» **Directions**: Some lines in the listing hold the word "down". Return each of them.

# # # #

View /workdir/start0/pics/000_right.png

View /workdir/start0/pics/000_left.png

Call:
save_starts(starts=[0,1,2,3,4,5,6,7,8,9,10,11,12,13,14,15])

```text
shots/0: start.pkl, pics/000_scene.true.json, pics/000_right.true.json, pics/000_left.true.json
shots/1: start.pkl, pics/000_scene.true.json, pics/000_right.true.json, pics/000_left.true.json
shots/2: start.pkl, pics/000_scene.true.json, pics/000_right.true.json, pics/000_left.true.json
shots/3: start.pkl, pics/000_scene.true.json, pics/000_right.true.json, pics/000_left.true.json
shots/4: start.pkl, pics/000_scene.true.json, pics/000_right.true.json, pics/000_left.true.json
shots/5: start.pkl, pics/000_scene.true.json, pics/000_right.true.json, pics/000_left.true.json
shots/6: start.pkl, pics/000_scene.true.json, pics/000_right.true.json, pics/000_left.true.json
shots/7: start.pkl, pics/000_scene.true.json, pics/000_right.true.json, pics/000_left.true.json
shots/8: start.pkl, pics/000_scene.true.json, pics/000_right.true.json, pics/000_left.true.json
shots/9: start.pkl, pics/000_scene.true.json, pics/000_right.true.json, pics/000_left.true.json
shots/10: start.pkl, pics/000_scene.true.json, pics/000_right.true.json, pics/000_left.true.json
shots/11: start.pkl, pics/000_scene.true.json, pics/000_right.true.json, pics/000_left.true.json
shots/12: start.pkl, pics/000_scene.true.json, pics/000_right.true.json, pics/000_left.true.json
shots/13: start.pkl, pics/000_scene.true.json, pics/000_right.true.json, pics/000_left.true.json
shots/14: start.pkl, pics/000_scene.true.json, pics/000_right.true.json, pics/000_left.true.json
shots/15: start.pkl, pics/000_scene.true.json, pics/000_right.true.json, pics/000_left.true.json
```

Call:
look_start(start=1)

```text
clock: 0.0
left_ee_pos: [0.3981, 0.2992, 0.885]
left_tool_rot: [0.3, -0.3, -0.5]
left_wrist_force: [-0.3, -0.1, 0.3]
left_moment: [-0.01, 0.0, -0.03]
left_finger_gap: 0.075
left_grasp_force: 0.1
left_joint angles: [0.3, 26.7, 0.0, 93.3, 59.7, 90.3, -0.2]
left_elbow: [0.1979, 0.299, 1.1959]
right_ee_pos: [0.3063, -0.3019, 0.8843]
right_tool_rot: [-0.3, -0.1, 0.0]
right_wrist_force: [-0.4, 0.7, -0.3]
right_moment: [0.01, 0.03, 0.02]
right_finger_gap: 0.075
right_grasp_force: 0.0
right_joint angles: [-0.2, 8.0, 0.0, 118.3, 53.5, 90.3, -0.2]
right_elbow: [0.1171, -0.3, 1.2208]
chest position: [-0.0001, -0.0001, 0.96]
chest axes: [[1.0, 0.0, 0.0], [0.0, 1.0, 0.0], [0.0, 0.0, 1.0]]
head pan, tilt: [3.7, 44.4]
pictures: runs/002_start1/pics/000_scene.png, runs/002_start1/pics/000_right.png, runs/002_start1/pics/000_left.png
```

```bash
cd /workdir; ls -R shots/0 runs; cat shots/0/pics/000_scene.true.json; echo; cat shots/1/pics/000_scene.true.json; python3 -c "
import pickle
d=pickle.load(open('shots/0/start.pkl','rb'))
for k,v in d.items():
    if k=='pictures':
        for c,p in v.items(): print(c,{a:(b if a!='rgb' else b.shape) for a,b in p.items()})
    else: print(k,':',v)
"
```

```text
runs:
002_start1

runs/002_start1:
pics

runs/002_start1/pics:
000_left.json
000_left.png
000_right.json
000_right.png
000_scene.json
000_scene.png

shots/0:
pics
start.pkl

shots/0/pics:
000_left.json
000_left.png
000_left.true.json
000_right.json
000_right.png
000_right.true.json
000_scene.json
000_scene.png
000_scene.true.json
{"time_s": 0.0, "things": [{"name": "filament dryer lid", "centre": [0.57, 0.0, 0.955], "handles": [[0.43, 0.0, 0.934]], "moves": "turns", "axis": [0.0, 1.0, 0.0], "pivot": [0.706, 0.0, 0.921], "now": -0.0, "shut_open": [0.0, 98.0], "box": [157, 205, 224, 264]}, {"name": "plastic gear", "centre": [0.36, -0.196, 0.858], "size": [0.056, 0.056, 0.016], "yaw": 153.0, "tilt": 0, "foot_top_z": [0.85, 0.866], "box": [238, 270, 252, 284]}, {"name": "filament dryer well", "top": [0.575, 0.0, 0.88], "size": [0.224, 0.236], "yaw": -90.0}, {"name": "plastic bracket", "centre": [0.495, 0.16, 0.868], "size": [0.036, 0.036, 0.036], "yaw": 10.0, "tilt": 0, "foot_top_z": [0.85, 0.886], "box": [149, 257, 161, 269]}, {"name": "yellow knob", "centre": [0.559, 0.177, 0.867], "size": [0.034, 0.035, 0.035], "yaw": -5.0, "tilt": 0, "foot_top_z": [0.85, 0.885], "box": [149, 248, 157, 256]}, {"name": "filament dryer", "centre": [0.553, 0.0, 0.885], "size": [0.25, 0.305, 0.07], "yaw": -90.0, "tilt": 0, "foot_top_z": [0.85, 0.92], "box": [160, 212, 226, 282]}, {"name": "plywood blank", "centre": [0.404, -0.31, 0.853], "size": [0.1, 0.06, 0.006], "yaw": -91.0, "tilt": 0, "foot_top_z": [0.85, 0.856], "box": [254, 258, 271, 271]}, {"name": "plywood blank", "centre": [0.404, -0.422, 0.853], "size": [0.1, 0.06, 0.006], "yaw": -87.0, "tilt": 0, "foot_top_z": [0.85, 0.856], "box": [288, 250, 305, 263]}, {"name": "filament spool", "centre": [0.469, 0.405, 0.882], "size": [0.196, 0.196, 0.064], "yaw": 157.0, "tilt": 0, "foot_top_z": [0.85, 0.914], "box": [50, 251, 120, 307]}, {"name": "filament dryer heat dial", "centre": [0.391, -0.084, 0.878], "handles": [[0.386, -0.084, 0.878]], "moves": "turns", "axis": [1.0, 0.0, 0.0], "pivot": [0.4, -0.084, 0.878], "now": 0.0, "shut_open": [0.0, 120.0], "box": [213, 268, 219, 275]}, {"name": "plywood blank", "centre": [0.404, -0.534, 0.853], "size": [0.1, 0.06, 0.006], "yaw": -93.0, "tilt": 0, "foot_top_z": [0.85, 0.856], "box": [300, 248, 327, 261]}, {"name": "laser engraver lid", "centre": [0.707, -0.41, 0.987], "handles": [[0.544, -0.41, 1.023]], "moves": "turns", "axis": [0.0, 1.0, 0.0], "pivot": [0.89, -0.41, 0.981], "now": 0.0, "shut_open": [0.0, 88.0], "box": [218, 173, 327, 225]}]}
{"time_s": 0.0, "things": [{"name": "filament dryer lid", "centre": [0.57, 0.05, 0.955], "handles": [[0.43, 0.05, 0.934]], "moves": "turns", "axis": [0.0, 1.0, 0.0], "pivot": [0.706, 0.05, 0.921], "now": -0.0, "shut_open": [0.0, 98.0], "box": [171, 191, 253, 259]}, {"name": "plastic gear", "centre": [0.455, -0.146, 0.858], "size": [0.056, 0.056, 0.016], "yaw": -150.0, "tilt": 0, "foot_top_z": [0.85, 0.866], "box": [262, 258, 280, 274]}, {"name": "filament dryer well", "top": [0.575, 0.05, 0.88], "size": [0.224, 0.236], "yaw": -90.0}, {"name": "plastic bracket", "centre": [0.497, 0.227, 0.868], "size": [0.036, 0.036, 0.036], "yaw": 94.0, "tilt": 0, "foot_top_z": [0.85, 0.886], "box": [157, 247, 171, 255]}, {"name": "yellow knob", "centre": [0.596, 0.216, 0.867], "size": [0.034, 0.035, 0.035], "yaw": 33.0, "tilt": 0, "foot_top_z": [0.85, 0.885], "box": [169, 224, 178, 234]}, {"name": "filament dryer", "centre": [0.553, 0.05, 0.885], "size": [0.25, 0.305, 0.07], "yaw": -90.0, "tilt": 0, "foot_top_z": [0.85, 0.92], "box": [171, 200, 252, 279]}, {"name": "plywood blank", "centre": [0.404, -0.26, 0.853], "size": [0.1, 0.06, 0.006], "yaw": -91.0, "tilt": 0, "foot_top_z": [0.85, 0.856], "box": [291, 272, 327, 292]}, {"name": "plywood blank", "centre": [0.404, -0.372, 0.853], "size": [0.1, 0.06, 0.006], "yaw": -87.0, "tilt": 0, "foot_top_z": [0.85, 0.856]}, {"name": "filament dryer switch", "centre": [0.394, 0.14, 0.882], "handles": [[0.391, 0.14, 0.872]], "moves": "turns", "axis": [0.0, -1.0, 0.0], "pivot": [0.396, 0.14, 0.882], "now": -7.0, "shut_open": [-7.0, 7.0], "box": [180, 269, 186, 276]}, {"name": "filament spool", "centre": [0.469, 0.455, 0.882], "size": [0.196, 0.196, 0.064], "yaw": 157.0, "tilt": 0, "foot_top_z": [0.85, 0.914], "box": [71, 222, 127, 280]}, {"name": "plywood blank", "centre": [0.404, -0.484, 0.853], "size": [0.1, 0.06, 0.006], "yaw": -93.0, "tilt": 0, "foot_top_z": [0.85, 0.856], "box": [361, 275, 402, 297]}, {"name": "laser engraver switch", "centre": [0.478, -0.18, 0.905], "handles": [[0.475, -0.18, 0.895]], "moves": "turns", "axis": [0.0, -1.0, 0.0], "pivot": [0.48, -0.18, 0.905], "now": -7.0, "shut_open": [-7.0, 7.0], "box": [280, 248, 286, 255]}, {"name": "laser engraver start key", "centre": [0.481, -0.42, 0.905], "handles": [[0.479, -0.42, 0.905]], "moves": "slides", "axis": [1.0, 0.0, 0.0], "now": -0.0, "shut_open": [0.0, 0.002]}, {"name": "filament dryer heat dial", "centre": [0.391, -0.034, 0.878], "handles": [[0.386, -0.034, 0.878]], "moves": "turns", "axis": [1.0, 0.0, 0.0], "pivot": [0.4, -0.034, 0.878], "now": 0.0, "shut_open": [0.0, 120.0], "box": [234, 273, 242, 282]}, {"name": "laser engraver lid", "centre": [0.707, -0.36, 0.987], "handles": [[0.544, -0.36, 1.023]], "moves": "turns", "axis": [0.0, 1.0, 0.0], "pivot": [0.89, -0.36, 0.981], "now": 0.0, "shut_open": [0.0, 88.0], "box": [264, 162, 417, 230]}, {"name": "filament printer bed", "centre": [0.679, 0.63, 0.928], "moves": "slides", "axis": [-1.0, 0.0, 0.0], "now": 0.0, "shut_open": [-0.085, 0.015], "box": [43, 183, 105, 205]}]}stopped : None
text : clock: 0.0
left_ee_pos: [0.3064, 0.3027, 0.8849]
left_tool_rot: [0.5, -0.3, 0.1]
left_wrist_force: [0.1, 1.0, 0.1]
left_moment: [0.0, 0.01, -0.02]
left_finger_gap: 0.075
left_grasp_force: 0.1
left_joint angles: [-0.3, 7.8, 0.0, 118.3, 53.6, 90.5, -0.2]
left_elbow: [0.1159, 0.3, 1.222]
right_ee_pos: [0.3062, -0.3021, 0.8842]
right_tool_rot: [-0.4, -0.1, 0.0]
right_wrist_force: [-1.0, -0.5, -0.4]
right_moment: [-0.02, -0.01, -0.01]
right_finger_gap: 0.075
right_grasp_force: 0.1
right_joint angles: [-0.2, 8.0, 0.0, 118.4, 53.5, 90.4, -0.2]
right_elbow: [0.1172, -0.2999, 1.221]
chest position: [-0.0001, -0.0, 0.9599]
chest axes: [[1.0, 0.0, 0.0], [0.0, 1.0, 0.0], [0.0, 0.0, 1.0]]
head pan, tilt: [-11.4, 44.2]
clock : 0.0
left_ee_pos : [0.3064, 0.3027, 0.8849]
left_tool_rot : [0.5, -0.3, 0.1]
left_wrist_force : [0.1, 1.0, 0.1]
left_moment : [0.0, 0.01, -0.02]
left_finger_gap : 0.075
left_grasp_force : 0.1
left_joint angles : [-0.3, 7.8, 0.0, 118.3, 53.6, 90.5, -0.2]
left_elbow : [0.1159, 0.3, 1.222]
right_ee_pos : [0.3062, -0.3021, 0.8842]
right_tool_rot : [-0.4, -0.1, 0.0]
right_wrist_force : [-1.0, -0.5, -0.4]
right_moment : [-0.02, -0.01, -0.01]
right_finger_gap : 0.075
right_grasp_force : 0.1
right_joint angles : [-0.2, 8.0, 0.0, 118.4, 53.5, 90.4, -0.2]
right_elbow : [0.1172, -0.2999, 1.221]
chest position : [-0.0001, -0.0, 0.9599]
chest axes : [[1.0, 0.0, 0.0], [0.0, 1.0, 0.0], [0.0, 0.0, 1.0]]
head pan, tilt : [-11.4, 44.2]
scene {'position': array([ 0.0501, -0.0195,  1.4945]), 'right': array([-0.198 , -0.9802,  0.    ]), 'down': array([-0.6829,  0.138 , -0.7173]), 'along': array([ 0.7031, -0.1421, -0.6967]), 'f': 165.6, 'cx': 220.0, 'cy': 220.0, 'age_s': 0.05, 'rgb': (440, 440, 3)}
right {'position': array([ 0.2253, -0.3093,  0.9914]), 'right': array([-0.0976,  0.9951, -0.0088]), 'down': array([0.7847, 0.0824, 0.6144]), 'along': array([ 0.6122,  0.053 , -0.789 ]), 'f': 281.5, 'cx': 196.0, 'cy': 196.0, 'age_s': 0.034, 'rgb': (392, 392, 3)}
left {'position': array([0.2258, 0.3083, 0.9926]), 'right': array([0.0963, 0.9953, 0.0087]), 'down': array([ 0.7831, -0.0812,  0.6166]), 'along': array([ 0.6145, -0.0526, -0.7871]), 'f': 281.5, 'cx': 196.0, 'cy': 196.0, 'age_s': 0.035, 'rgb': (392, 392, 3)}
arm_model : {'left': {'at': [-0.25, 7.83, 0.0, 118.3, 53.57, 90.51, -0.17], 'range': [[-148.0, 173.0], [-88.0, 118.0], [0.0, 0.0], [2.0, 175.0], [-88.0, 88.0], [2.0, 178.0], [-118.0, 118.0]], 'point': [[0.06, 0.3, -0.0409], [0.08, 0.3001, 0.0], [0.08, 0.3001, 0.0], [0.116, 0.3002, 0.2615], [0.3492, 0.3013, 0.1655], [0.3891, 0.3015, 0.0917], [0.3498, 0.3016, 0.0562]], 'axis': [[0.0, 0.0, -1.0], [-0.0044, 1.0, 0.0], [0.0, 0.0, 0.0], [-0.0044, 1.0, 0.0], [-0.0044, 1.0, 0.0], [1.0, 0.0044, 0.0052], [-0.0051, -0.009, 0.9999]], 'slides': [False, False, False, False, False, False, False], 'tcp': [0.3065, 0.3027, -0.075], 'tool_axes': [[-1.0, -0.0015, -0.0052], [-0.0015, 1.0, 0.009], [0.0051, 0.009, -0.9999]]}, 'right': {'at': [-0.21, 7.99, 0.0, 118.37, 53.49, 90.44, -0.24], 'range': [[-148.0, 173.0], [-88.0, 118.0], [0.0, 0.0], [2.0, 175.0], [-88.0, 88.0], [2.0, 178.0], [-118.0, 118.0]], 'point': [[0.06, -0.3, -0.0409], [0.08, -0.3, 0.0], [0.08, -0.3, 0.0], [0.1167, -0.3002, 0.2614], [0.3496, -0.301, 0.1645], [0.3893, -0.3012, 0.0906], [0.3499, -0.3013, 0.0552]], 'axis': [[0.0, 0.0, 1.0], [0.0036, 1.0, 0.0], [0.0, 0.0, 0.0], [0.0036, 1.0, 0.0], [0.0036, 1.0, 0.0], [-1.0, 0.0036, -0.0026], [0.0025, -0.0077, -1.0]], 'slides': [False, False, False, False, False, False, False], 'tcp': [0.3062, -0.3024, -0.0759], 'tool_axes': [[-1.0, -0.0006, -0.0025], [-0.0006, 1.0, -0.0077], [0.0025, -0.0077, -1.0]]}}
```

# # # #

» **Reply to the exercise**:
scene {'position': array([ 0.0501, -0.0195,  1.4945]), 'right': array([-0.198 , -0.9802,  0.    ]), 'down': array([-0.6829,  0.138 , -0.7173]), 'along': array([ 0.7031, -0.1421, -0.6967]), 'f': 165.6, 'cx': 220.0, 'cy': 220.0, 'age_s': 0.05, 'rgb': (440, 440, 3)}
right {'position': array([ 0.2253, -0.3093,  0.9914]), 'right': array([-0.0976,  0.9951, -0.0088]), 'down': array([0.7847, 0.0824, 0.6144]), 'along': array([ 0.6122,  0.053 , -0.789 ]), 'f': 281.5, 'cx': 196.0, 'cy': 196.0, 'age_s': 0.034, 'rgb': (392, 392, 3)}
left {'position': array([0.2258, 0.3083, 0.9926]), 'right': array([0.0963, 0.9953, 0.0087]), 'down': array([ 0.7831, -0.0812,  0.6166]), 'along': array([ 0.6145, -0.0526, -0.7871]), 'f': 281.5, 'cx': 196.0, 'cy': 196.0, 'age_s': 0.035, 'rgb': (392, 392, 3)}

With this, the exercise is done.